A Mysterious Gift: The Story of A Pala Era Buddha Sculpture
This amazing sculpture of Buddha, the one that you see above, calling the earth to witness (His right hand is in the Bhumisparsa Mudra) belongs to the Bengal Pala dynasty period. The problem is that this sculpture is currently with the National Gallery of Australia, Canberra
The online provenance record rather mischievously says the sculpture came from Bengal, India or Bangladesh.
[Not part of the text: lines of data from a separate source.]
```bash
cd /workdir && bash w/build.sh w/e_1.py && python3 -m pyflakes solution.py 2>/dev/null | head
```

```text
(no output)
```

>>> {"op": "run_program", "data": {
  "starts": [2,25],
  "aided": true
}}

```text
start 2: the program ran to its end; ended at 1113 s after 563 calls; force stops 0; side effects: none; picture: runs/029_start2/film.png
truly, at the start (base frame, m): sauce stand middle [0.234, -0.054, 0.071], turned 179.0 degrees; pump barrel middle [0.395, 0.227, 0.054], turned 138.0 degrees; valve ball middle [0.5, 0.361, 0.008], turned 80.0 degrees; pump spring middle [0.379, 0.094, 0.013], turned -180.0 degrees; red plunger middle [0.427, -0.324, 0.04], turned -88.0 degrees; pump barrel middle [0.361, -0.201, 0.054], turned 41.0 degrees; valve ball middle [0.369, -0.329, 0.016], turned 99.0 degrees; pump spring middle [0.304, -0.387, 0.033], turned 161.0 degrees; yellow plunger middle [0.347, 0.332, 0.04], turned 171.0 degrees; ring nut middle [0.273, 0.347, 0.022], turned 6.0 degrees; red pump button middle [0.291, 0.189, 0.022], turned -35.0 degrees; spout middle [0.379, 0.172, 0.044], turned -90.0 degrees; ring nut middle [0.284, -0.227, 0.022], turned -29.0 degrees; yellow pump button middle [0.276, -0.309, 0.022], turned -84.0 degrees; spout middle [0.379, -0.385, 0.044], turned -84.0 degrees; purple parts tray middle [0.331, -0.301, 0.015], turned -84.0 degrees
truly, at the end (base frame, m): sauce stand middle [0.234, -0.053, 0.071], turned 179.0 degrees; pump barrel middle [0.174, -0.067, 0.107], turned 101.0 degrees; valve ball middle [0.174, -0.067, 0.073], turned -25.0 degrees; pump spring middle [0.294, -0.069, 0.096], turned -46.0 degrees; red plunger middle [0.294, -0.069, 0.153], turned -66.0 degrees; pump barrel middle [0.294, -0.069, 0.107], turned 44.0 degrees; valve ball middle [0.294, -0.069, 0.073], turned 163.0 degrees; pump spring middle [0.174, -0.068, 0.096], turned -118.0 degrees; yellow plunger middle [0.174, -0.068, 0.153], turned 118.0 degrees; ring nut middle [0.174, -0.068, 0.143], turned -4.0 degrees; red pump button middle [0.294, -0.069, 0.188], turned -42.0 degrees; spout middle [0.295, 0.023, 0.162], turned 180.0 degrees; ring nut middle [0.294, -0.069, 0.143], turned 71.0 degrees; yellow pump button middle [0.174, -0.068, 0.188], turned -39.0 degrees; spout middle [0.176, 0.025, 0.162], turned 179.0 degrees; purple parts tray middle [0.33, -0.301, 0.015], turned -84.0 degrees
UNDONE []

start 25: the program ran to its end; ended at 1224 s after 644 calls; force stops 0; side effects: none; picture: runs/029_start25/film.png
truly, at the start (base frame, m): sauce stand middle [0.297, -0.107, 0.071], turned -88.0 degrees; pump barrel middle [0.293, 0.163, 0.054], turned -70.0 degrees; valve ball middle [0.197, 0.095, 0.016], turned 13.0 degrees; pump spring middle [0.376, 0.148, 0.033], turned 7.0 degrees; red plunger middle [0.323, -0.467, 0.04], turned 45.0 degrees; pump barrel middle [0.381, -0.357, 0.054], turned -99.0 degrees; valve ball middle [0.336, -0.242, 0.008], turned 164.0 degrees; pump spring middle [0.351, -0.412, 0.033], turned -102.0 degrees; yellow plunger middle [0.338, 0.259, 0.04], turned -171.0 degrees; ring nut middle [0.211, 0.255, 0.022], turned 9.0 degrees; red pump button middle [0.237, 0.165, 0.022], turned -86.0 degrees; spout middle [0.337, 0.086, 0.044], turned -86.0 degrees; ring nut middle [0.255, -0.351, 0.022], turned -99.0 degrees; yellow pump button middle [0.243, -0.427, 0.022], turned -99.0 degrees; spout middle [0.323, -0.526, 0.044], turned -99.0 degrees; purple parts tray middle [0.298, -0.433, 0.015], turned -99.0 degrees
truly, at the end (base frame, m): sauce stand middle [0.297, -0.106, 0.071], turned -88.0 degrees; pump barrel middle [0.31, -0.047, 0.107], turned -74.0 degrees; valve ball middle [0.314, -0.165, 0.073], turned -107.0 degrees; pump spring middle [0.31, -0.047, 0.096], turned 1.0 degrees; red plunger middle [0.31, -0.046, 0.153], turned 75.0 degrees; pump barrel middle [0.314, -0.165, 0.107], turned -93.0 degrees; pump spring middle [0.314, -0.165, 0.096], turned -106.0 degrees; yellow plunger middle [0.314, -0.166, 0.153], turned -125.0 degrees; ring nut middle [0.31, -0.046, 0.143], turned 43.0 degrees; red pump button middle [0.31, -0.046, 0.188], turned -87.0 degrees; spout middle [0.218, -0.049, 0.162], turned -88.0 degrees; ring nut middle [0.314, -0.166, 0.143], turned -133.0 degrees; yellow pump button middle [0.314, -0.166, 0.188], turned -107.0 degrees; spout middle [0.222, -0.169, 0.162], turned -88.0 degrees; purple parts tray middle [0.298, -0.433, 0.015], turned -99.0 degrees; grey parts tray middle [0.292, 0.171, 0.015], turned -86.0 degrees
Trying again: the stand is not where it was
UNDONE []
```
It further says that the sculpture was “Presented by the High Commissioner for India, Government of India, 1969”. Now, is that true and are there records to show this?
The extended text in the provenance record further adds, “The sculpture was selected by the Prime Minister of India, Indira Gandhi, and brought to Australia by her on a state visit in May 1968. It was presented by the High Commissioner for India in 1969 as a goodwill gesture, acknowledging Australia’s commitment to representing the high cultural achievements of India.”
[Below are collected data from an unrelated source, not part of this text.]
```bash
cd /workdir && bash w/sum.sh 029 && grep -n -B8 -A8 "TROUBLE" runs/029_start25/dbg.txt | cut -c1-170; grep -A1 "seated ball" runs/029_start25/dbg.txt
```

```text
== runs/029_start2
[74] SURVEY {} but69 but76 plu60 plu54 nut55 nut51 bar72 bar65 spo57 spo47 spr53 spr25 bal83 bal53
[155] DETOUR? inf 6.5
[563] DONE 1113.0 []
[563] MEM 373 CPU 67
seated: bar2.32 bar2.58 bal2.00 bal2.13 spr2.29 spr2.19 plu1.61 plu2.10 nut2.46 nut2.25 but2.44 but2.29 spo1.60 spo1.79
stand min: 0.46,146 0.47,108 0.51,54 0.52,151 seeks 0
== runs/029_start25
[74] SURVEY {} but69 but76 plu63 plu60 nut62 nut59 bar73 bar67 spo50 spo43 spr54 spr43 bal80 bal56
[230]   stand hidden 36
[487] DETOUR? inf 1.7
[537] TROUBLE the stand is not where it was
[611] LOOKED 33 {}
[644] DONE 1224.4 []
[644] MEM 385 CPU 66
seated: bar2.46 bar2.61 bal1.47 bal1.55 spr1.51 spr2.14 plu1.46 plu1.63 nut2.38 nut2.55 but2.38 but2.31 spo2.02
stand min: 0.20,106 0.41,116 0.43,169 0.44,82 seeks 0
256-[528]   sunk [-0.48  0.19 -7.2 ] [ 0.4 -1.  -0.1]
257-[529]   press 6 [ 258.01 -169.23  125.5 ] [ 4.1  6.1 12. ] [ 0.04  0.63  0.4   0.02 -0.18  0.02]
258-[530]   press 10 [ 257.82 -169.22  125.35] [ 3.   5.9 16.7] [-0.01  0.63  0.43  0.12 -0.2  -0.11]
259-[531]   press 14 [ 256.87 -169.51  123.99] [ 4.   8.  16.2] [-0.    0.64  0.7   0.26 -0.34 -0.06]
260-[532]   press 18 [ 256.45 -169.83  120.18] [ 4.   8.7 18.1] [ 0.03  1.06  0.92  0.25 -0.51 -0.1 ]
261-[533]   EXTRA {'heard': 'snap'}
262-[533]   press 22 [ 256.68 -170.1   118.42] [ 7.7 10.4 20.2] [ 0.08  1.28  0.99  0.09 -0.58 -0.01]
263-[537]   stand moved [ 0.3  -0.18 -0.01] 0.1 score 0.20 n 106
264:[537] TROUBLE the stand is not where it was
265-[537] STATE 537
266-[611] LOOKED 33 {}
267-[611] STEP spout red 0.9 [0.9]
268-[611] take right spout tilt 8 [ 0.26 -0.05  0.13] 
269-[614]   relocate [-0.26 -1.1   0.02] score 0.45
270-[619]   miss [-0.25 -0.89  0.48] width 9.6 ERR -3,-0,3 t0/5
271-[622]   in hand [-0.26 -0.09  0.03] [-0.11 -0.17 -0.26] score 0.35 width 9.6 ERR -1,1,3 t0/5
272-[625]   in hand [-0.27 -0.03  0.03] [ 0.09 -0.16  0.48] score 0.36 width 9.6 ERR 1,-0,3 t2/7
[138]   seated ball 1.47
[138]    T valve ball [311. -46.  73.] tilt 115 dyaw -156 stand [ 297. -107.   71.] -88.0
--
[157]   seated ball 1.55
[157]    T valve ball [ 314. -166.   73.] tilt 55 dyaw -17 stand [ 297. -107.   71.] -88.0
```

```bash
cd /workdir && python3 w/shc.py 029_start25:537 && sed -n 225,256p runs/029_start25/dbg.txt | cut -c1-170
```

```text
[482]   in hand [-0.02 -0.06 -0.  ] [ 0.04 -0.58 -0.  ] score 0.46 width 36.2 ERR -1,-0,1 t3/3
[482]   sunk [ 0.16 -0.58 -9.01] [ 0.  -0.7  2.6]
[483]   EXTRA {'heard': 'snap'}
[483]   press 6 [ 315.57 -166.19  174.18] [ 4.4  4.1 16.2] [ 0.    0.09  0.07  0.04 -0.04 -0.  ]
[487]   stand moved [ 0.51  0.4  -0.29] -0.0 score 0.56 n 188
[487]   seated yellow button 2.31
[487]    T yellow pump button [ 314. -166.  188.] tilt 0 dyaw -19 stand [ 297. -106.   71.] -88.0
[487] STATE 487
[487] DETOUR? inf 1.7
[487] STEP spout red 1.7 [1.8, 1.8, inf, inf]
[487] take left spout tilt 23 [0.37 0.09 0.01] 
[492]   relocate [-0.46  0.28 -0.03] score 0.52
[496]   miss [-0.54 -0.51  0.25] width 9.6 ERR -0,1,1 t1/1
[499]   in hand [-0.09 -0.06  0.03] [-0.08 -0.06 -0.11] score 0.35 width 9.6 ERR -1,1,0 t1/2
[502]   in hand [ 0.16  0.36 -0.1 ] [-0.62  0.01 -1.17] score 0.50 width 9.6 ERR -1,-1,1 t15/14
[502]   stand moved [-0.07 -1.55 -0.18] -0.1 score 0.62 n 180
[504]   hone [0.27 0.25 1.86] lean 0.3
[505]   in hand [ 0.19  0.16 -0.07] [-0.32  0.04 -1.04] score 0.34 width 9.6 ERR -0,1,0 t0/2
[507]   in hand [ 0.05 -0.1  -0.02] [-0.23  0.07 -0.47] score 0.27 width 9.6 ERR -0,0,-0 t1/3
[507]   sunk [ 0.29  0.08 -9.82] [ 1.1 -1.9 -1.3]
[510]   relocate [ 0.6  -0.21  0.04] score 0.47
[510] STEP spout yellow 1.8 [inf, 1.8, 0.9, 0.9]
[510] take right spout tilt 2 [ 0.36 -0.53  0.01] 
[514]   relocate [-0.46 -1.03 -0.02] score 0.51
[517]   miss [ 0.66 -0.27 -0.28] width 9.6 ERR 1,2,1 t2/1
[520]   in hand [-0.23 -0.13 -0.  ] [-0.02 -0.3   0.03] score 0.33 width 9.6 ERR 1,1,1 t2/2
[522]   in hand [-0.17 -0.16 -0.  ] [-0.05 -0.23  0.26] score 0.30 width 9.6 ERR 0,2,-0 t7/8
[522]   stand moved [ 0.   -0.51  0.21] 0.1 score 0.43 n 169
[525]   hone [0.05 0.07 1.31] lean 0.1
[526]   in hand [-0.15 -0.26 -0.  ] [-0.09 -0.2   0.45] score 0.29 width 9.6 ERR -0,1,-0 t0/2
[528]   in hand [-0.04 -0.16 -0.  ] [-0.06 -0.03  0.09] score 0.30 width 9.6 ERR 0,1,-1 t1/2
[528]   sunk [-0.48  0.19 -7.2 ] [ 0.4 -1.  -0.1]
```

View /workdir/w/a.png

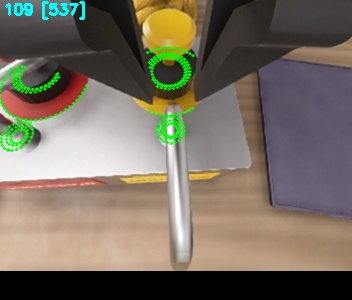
However, a careful reading of Australia’s own Independent Review by Justice Crenan (released in 2015) only says “...the provenance of this object has been assessed as ‘highly unlikely to be problematic. The object was given to the National Gallery of Australia (NGA) in 1969 by the Indian Government.”
The object, as described above, was apparently selected by the then Prime Minister, Indira Gandhi, and was presented by the High Commissioner for India in Australia to the Interim Council of the NGA. One of the functions of the NGA advertised in that context was ‘to collect works of art representing the high cultural achievement of Australia’s neighbours in Asia'.
Now the said Prime Ministerial visit of Indira Gandhi to Australia was in May 1968 as can be seen from the public records. And except for her request to take home a Koala bear (which was turned down) there was no mention of the gifting of this Buddha sculpture.
This begs the question as to why she brought with her a Buddha sculpture on a rushed state visit (she visited Malaysia, Singapore, New Zealand before Australia on that trip). And why did the High Commissioner wait for a year before giving it to Australian authorities?
Further the provenance record doesn’t even mention the High Commissioner’s name - considering the year in question – the 9th HCI was Shri D. N. Chatterjee (1965 to 1968) and the 10th was Shri A.M. Thomas (1969 to 1972)
It is now amply clear that there is no paperwork with the NGA for this gift - so where does the part about “as a goodwill gesture, acknowledging Australia’s commitment to representing the high cultural achievements of India” come from ?
Questions arise as to how national antiquities could be taken out of the country (albeit even by the then Prime Minister). And how come the Externals Affairs Ministry or the Ministry of Culture cannot check and confirm any of this despite this report being in public domain for the past five years? Mysterious indeed.